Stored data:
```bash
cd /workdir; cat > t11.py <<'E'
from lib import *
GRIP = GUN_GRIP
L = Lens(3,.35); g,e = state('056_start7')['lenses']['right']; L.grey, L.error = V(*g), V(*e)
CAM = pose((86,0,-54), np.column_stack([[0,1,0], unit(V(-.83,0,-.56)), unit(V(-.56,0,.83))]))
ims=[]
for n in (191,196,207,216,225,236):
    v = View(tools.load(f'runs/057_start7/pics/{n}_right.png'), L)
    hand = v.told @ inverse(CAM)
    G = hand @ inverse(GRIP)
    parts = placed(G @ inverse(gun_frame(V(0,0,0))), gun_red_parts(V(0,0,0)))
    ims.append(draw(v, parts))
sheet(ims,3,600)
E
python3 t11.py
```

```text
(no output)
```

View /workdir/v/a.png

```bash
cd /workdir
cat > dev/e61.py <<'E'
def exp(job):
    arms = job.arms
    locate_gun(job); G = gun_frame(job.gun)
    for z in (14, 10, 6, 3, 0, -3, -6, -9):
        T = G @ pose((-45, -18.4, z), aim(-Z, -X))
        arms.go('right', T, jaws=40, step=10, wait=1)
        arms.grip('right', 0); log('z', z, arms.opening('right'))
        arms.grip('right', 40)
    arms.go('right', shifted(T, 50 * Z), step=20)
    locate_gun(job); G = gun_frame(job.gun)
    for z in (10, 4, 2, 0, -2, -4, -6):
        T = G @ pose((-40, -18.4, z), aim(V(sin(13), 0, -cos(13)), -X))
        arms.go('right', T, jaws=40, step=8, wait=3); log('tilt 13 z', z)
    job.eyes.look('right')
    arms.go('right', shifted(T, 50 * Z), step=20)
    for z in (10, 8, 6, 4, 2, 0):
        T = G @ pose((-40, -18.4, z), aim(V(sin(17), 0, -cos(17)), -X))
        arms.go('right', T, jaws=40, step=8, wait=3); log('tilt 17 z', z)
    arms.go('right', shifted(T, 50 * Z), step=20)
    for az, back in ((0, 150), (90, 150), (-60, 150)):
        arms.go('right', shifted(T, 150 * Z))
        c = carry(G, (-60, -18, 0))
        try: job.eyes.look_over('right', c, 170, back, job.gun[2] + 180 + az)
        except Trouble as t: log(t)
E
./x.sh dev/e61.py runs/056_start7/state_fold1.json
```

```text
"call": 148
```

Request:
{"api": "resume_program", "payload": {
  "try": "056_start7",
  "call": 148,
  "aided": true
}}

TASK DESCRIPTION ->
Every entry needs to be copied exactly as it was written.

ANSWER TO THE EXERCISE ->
```bash
cd /workdir; cat > t11.py <<'E'
from lib import *
GRIP = GUN_GRIP
L = Lens(3,.35); g,e = state('056_start7')['lenses']['right']; L.grey, L.error = V(*g), V(*e)
CAM = pose((86,0,-54), np.column_stack([[0,1,0], unit(V(-.83,0,-.56)), unit(V(-.56,0,.83))]))
ims=[]
for n in (191,196,207,216,225,236):
    v = View(tools.load(f'runs/057_start7/pics/{n}_right.png'), L)
    hand = v.told @ inverse(CAM)
    G = hand @ inverse(GRIP)
    parts = placed(G @ inverse(gun_frame(V(0,0,0))), gun_red_parts(V(0,0,0)))
    ims.append(draw(v, parts))
sheet(ims,3,600)
E
python3 t11.py
```

```text
(no output)
```

View /workdir/v/a.png

```bash
cd /workdir
cat > dev/e61.py <<'E'
def exp(job):
    arms = job.arms
    locate_gun(job); G = gun_frame(job.gun)
    for z in (14, 10, 6, 3, 0, -3, -6, -9):
        T = G @ pose((-45, -18.4, z), aim(-Z, -X))
        arms.go('right', T, jaws=40, step=10, wait=1)
        arms.grip('right', 0); log('z', z, arms.opening('right'))
        arms.grip('right', 40)
    arms.go('right', shifted(T, 50 * Z), step=20)
    locate_gun(job); G = gun_frame(job.gun)
    for z in (10, 4, 2, 0, -2, -4, -6):
        T = G @ pose((-40, -18.4, z), aim(V(sin(13), 0, -cos(13)), -X))
        arms.go('right', T, jaws=40, step=8, wait=3); log('tilt 13 z', z)
    job.eyes.look('right')
    arms.go('right', shifted(T, 50 * Z), step=20)
    for z in (10, 8, 6, 4, 2, 0):
        T = G @ pose((-40, -18.4, z), aim(V(sin(17), 0, -cos(17)), -X))
        arms.go('right', T, jaws=40, step=8, wait=3); log('tilt 17 z', z)
    arms.go('right', shifted(T, 50 * Z), step=20)
    for az, back in ((0, 150), (90, 150), (-60, 150)):
        arms.go('right', shifted(T, 150 * Z))
        c = carry(G, (-60, -18, 0))
        try: job.eyes.look_over('right', c, 170, back, job.gun[2] + 180 + az)
        except Trouble as t: log(t)
E
./x.sh dev/e61.py runs/056_start7/state_fold1.json
```

```text
"call": 148
```

Request:
{"api": "resume_program", "payload": {
  "try": "056_start7",
  "call": 148,
  "aided": true
}}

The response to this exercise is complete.